The advantage current LLMs have is not that they are intrinsically smarter than humans. Instead, it is that while they need much more training material than humans, it can be scaled up just by burning ever-increasing amounts of money. Think 'an immortal IQ 90 guy with an unlimited time turner and no memory loss'. The LLMs performance for DSP may be subpar, but it will offer a similar performance over virtually every domain from OS/2 security to bird symbolism in medieval Polish poetry.

If AIs will ever have an intrinsic intelligence advantage over humans, that would be much closer to what Yudkowsky expects. I think that you require a huge intelligence advantage to outperform domain knowledge. The IQ 140 mathematician whom nobody teaches to count will probably not discover any mathematics not known to a society who has spent a few 10k person-years of IQ 100 mathematicians on the subject. One would need to make the gap more extreme, perhaps she would discover more than any IQ 80 mathematicians would ever discover.

Of course, there is also no reason to suppose that an AI system will not have the better part of the collective knowledge of humanity at the tips of its tentacles. We are blasting the damn things with it during training so that the tiniest amount sticks, after all. Even if we did not, once it has access to the internet, it can basically become a domain expert on any subject it cares about.

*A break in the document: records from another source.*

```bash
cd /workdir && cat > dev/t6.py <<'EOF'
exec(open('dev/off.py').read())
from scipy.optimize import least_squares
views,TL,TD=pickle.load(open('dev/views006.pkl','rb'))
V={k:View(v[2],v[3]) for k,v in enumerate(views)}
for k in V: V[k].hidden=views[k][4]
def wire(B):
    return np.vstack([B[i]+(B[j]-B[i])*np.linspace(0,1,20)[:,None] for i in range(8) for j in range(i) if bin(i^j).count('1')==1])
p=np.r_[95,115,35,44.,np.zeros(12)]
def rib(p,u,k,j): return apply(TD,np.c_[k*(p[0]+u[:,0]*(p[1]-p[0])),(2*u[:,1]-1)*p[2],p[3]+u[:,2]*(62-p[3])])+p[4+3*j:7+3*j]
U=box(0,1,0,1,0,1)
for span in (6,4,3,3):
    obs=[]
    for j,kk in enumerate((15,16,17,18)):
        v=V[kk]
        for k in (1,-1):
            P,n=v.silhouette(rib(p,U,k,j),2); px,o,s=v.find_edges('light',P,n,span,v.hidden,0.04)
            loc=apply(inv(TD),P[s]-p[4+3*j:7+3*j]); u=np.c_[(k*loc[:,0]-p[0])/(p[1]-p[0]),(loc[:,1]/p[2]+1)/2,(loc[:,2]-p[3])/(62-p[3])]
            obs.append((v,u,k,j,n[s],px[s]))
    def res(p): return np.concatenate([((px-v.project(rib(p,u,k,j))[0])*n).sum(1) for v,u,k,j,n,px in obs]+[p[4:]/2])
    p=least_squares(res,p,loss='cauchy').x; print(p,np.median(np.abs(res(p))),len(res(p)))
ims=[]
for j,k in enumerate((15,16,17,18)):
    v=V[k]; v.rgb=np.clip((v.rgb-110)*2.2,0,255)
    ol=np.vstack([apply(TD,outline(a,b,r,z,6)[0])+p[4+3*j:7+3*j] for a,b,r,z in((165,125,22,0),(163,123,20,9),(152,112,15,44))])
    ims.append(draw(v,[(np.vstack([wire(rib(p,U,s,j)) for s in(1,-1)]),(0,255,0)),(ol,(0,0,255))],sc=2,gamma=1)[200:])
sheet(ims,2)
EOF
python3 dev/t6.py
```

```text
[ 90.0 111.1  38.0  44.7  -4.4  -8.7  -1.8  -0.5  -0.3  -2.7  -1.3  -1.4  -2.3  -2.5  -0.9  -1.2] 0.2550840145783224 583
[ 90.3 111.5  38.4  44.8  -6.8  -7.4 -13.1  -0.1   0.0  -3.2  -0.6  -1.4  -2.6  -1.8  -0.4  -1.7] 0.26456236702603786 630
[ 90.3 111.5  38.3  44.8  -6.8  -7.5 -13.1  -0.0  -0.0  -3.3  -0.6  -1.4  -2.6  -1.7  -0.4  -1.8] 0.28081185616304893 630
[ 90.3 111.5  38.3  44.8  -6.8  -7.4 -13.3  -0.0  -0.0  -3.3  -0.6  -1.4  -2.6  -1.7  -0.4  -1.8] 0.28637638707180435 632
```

Even if it avoids libgen and the like, just reading what is available on the non-copyright-infringing open web is enough to get anyone with enough time and brains pretty close to the cutting edge, certainly close enough that it could use its intelligence advantage to make original discoveries.

The IQ 140 mathematician whom nobody teaches to count will probably not discover any mathematics not known to a society who has spent a few 10k person-years of IQ 100 mathematicians on the subject.

Ramanujan did.

From what I recall reading about him, he most certainly did not independently discover integers. I think that he had access to some math textbooks fairly early. Now, I will grant you that he got much further with the sparse resources he had than a billion other people would have in his place, but in a world where nobody taught him to count, he would be busy inventing a sufficient notation for numbers and the like.